- Born: Joyce Fátima Marie Jacobi Samudio 1988 (age 36–37) David, Chiriqui, Panama
- Height: 1.70 m (5 ft 7 in)
- Beauty pageant titleholder
- Title: Miss International Panamá 2009
- Hair color: Brunette
- Eye color: hazel
- Major competition(s): Miss International Panamá 2009 (Winner), Miss International 2009 (Top 15), Reina Hispanoamericana 2009 (unplaced).

= Joyce Jacobi =

Panamanian model

Joyce Fátima Marie Jacobi Samudio (born 1988, David, Chiriqui) is a Panamanian model and beauty pageant titleholder. She was elected Miss Panamá international 2009. This gave her the opportunity to compete in the Miss International 2009 pageant which was held in Chengdu, Sichuan, China where she was in the top 15.

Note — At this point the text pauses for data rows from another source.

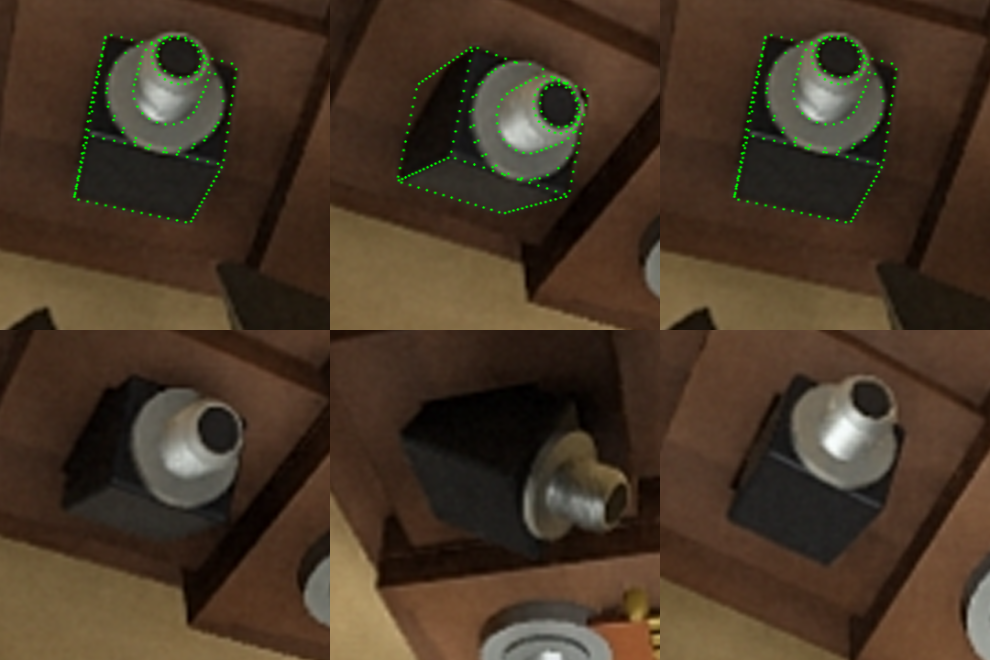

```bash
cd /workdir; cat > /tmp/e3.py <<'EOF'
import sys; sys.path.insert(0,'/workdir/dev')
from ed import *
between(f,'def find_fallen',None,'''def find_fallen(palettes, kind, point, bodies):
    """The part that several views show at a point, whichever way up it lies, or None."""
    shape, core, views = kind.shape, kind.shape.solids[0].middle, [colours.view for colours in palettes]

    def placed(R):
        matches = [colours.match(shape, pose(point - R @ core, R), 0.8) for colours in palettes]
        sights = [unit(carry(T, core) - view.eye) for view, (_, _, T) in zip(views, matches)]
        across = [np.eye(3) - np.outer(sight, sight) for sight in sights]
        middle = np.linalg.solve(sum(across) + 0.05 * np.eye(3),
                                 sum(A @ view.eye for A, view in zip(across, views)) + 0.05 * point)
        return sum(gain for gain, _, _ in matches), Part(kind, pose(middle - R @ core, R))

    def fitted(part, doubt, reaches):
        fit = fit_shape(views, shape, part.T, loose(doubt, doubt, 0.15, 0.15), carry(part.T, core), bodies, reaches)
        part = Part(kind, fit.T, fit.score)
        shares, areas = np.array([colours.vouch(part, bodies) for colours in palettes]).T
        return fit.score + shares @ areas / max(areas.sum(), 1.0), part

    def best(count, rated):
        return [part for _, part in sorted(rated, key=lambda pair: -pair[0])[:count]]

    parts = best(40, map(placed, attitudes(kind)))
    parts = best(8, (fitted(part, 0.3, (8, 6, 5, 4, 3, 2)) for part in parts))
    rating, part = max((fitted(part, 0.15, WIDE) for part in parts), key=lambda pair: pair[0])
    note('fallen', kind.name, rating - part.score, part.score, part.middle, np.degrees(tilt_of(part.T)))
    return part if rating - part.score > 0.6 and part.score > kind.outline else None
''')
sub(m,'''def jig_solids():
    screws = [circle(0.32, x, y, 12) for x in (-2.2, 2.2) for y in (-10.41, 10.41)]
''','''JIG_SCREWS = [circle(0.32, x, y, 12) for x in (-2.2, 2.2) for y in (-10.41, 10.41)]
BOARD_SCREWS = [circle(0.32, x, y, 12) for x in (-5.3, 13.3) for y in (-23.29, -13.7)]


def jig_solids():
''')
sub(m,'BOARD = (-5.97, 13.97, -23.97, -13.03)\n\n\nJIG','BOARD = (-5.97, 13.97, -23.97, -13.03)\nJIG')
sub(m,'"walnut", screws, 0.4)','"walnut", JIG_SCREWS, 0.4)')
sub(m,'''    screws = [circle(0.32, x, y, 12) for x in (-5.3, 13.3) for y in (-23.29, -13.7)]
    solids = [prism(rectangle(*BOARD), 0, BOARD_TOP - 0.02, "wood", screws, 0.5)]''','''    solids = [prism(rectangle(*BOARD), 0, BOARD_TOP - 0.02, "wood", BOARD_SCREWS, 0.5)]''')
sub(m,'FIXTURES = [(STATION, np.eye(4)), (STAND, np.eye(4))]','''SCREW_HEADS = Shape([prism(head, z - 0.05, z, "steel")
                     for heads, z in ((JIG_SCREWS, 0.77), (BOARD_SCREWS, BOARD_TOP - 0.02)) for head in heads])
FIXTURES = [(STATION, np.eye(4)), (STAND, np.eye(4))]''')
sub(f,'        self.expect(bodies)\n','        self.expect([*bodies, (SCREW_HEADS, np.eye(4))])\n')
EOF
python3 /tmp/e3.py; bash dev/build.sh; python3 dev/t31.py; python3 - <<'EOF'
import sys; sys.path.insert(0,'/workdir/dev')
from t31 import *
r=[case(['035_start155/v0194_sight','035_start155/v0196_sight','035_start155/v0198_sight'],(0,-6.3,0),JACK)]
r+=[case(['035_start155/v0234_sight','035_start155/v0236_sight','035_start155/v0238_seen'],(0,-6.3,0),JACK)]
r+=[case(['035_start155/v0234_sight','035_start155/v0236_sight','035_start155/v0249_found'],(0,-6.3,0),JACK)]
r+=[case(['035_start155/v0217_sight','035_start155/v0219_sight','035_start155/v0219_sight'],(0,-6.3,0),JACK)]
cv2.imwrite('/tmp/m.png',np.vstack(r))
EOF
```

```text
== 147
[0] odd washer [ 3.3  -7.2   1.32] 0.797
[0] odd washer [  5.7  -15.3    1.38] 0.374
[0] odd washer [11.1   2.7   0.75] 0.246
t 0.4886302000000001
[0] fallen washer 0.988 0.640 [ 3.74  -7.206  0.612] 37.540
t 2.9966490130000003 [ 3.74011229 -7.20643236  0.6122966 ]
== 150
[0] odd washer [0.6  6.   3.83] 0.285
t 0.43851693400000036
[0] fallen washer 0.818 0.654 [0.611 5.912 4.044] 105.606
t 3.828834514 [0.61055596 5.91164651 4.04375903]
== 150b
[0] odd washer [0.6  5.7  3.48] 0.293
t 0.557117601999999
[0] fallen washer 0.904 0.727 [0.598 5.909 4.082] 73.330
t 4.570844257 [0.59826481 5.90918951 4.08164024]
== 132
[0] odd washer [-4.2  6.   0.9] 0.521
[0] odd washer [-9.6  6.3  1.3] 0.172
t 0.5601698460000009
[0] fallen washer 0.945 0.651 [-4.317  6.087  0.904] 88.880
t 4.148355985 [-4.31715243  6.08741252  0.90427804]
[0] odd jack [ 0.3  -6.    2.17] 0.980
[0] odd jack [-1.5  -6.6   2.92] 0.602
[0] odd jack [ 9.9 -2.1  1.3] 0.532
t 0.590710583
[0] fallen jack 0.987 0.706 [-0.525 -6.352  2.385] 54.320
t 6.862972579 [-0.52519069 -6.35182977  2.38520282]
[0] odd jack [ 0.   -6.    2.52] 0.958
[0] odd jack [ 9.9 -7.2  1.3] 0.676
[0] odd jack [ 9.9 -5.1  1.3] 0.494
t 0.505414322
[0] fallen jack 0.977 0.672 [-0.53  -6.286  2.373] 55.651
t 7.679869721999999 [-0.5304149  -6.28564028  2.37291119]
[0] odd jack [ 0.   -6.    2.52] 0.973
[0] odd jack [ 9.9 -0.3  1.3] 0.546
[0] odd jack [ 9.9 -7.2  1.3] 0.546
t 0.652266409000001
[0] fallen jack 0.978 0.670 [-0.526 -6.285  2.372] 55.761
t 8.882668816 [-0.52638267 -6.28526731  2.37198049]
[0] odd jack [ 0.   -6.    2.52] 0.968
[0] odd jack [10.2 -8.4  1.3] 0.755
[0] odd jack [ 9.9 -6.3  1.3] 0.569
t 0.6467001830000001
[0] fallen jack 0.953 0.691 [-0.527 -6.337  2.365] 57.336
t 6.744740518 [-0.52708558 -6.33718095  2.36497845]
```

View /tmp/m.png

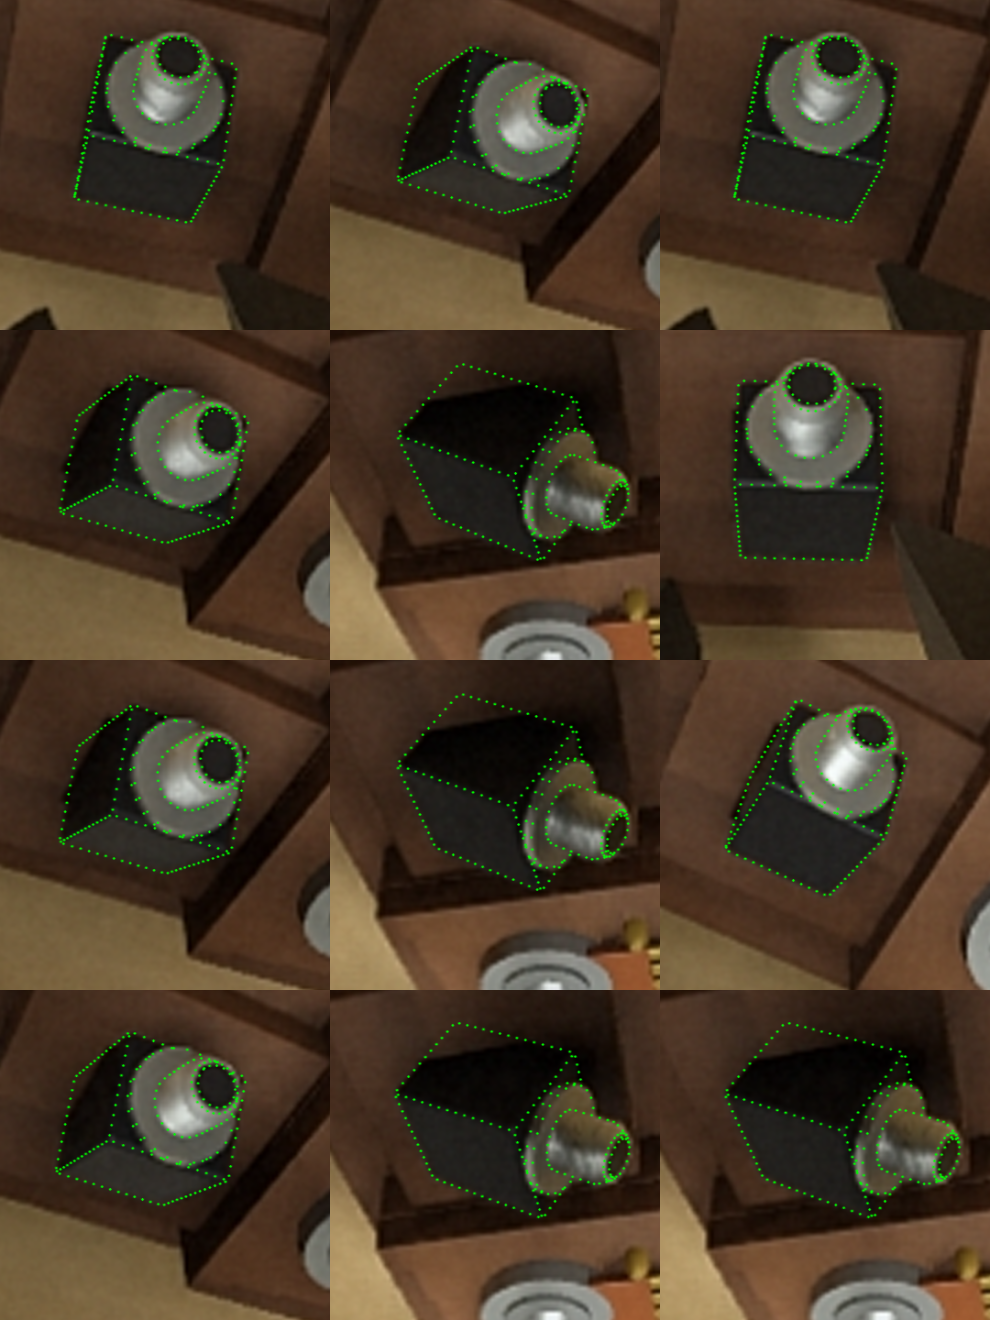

==Pageant participations==
In 2009, she participate in the contest Bellezas Panamá 2009 on Jun 17, 2009, won the title and was crowned by Alejandra Arias Miss International Panamá 2008.

Joyce also participated in the Reina Hispanoamericana 2009 Beauty Pageant that was held in Parque Urbano, in Santa Cruz, Bolivia on October 29, 2009. She was unplaced.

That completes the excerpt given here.